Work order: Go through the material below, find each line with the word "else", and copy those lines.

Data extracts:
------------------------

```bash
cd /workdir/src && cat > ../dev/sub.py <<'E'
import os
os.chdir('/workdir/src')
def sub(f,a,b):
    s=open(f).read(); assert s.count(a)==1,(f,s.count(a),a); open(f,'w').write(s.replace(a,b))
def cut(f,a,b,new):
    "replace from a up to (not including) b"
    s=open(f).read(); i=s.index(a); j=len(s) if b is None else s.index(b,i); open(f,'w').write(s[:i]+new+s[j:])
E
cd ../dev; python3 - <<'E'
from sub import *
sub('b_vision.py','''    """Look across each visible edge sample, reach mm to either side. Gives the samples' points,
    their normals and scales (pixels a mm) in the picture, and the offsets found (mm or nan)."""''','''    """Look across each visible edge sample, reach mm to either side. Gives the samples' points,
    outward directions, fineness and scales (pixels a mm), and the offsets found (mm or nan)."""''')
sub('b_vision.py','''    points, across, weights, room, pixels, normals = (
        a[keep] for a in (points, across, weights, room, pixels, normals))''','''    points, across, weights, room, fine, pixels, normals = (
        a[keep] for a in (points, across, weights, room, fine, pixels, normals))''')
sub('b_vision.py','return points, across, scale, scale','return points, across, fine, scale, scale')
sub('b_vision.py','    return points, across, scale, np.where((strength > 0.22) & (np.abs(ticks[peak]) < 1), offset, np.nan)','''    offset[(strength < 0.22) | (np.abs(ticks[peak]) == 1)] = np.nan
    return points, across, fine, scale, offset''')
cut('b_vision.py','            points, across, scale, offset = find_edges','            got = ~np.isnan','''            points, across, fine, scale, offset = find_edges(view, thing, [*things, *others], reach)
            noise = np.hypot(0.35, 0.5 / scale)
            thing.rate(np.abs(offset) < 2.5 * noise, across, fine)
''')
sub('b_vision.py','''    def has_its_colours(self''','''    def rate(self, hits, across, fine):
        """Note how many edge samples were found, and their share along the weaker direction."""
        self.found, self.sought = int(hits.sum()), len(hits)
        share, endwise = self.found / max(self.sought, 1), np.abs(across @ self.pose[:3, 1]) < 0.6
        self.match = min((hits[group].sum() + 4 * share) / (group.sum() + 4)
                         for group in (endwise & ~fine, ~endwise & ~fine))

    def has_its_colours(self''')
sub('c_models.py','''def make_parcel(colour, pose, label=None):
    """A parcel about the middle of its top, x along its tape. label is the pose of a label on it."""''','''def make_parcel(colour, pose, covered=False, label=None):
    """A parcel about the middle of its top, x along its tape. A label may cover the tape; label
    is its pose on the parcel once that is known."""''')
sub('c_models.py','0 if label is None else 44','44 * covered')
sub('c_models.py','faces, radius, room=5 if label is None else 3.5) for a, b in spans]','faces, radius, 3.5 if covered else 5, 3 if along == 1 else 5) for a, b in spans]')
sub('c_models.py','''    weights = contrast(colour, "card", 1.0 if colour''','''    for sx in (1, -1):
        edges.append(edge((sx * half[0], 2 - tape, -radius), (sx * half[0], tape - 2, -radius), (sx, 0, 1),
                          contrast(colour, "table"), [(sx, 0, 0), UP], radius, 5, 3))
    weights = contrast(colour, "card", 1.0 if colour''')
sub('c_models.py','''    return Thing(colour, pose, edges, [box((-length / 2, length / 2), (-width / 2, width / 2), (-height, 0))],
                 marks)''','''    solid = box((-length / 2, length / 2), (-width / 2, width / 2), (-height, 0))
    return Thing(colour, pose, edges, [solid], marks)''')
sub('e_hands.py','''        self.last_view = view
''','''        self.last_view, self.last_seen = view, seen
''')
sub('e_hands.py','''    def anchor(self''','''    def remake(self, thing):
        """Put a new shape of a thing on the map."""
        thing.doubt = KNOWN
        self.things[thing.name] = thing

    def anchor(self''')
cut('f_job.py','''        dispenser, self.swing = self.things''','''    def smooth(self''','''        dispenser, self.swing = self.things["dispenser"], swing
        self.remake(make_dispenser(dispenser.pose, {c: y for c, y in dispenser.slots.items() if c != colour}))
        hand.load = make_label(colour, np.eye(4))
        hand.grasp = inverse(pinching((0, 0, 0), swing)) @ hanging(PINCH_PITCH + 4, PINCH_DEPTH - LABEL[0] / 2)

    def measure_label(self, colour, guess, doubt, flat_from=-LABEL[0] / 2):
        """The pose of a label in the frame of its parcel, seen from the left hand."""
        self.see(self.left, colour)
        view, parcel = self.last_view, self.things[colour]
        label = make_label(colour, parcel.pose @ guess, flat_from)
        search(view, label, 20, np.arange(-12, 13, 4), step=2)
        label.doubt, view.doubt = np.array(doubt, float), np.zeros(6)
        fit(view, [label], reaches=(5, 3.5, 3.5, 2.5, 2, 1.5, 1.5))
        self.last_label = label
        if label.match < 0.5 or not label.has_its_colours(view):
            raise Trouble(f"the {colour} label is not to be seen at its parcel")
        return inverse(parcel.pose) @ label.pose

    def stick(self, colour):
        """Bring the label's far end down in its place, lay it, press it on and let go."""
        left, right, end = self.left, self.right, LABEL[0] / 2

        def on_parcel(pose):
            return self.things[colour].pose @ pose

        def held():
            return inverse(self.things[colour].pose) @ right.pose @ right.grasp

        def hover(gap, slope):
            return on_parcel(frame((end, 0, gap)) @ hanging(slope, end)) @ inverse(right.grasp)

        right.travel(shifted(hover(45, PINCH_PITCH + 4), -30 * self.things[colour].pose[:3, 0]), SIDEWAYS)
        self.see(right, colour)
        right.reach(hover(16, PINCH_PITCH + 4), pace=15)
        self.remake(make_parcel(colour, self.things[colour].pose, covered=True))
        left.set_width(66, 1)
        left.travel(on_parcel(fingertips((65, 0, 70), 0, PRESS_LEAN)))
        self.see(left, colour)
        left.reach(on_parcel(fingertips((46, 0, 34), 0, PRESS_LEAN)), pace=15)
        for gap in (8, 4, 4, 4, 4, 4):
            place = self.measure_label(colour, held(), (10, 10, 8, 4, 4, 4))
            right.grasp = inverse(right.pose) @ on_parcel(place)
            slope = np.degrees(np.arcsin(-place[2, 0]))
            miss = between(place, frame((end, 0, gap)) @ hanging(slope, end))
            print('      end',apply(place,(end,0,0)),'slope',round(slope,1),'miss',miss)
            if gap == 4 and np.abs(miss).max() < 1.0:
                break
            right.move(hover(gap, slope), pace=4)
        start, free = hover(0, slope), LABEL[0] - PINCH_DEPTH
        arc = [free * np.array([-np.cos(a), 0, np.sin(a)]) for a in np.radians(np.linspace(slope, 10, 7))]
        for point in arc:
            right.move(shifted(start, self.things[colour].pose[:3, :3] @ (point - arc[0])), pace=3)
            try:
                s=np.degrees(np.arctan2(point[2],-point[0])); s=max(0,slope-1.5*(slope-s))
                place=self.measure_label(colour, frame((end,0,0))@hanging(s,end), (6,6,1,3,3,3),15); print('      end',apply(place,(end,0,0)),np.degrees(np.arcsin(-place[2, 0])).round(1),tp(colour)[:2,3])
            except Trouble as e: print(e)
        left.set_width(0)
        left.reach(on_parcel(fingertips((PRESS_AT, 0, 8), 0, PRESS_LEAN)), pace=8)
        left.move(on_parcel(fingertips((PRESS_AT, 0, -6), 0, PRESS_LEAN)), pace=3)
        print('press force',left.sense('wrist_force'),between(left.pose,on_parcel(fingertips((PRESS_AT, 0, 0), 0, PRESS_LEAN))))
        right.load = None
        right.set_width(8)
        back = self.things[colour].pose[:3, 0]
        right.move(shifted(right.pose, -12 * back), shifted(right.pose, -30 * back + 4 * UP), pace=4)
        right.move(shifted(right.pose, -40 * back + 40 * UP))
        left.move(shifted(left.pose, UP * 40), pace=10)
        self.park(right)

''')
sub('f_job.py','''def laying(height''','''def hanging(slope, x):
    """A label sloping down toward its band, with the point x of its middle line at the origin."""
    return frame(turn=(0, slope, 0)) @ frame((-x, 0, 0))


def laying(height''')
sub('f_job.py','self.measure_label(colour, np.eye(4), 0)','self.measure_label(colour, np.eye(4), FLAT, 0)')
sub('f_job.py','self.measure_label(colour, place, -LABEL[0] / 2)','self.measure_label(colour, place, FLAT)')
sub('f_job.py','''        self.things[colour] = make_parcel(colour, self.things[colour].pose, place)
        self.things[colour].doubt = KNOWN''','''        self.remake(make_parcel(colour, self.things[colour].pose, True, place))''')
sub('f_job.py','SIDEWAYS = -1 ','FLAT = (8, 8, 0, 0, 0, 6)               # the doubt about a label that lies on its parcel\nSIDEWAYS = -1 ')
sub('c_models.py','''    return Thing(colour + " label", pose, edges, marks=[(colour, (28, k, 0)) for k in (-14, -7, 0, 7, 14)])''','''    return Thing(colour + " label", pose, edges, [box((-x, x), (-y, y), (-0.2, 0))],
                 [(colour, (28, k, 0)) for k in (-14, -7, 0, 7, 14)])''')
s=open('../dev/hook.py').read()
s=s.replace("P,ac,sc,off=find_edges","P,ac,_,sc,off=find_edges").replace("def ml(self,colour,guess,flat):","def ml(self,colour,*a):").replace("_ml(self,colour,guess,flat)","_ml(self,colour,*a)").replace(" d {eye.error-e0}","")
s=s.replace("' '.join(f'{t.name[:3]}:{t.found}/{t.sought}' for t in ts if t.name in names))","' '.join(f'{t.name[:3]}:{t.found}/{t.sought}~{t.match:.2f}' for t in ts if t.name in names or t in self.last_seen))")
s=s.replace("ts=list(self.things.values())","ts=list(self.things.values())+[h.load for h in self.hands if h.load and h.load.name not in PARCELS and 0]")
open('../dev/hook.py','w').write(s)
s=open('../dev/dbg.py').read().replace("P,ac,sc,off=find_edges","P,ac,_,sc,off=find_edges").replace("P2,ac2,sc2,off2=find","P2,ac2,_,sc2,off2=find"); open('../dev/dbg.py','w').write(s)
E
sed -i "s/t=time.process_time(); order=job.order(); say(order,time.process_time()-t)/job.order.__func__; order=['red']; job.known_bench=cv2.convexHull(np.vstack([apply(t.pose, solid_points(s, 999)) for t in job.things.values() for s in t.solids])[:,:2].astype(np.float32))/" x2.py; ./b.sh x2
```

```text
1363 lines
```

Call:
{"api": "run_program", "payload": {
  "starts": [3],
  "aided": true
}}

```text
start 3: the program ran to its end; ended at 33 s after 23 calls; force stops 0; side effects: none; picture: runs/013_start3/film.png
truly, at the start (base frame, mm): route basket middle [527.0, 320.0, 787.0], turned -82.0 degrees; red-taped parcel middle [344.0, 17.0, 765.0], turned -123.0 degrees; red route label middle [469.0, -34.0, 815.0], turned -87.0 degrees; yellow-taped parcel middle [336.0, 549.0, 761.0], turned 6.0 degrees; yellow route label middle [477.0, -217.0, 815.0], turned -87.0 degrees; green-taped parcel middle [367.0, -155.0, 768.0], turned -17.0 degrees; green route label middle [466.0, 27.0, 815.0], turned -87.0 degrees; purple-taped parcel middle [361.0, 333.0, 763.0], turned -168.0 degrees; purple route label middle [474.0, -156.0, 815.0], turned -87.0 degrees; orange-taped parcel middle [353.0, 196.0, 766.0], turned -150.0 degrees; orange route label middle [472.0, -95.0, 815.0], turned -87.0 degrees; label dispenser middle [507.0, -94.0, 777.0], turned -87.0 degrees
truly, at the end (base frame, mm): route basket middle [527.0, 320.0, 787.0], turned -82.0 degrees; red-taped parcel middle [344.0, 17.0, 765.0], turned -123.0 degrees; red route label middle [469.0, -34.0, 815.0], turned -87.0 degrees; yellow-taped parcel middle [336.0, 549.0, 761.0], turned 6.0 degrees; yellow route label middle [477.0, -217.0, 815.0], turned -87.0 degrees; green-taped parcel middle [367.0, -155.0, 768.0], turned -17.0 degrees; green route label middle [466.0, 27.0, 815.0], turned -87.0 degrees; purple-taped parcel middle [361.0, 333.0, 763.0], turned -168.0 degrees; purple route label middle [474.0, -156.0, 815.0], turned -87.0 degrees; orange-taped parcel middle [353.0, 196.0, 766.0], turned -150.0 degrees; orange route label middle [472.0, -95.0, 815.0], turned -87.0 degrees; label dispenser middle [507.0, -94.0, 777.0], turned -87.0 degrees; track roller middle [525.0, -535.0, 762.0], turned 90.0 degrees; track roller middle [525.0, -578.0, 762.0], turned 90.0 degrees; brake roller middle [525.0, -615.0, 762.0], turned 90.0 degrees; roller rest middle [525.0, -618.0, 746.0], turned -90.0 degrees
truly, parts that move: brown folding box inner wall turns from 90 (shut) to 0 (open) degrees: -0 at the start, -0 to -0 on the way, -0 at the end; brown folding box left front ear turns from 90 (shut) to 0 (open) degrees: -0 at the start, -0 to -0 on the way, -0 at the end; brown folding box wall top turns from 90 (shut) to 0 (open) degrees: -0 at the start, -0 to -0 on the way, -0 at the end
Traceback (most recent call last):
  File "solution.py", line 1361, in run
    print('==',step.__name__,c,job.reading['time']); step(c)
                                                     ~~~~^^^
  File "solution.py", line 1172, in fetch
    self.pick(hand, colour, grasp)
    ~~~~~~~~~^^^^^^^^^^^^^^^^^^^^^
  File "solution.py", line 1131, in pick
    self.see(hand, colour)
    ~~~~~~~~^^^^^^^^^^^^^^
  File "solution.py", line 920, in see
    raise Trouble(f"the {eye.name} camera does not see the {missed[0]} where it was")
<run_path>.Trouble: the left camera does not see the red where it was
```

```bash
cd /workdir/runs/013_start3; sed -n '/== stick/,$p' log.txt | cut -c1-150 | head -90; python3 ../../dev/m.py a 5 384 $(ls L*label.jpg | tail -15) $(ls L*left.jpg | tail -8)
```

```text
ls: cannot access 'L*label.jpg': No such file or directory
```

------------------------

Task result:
    s=open(f).read(); i=s.index(a); j=len(s) if b is None else s.index(b,i); open(f,'w').write(s[:i]+new+s[j:])
sub('c_models.py','0 if label is None else 44','44 * covered')
sub('c_models.py','faces, radius, room=5 if label is None else 3.5) for a, b in spans]','faces, radius, 3.5 if covered else 5, 3 if along == 1 else 5) for a, b in spans]')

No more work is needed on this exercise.